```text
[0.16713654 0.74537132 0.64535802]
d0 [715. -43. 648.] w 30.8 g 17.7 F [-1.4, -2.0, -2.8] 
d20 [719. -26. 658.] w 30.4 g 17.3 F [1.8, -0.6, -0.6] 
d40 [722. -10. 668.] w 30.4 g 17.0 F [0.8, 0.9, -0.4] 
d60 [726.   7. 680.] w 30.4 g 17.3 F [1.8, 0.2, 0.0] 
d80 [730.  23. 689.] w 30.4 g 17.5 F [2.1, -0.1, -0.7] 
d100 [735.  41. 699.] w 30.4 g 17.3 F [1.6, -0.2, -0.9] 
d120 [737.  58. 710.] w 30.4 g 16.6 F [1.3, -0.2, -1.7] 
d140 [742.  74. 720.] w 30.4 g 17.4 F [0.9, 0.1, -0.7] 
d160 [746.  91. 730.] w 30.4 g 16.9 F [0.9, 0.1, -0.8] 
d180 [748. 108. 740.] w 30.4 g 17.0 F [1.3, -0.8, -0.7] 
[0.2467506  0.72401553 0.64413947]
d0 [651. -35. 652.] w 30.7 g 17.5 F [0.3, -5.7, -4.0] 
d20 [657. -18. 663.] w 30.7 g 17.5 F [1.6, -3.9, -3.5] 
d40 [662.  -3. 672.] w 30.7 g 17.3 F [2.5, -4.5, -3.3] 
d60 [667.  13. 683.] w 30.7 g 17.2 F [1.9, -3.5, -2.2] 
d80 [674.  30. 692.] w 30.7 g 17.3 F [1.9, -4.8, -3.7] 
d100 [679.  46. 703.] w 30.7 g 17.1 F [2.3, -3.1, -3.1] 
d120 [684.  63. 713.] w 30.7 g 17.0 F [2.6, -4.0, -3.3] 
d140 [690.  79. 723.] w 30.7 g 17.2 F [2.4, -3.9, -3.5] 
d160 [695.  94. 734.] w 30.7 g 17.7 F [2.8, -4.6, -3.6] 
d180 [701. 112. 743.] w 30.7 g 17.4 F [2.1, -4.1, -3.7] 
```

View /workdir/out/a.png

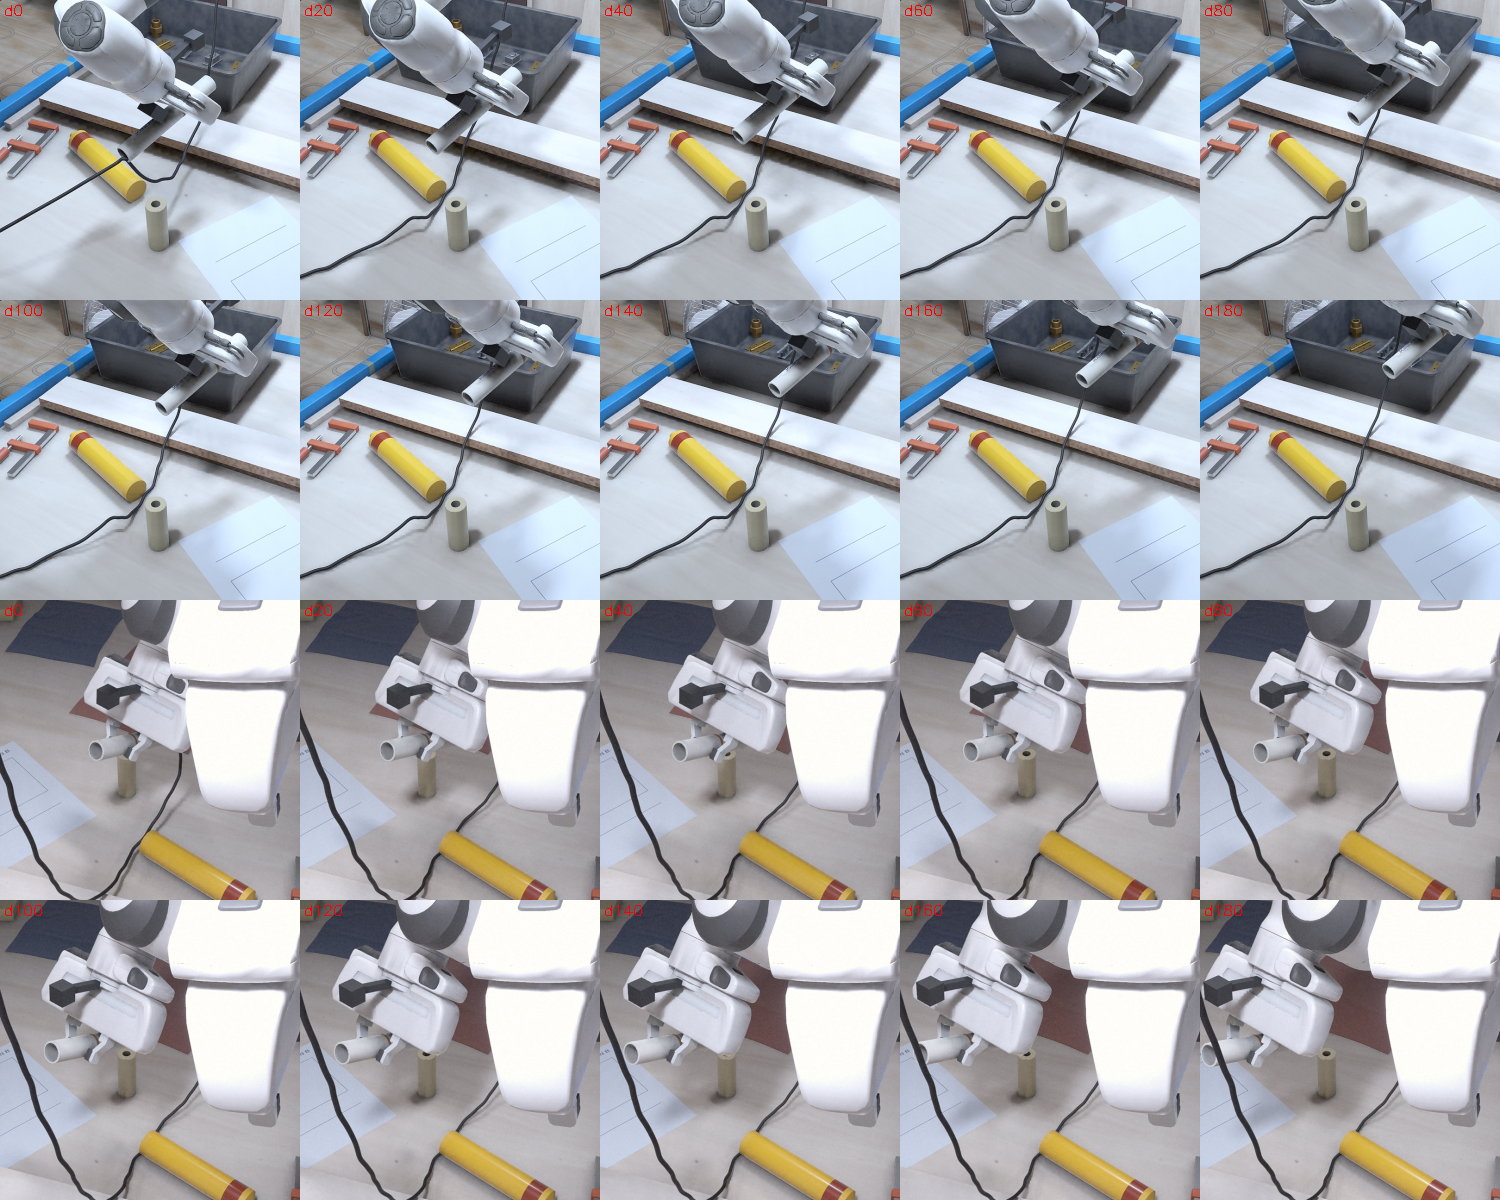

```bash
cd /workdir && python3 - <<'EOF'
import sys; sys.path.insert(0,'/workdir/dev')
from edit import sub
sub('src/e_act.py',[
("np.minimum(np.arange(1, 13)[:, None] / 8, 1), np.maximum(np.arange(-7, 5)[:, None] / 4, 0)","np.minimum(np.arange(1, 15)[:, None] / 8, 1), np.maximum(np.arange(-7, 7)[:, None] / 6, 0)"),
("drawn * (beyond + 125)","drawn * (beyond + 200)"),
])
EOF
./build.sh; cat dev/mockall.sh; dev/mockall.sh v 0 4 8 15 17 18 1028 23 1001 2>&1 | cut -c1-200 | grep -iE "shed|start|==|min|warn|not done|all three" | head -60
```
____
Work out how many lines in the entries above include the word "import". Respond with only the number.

2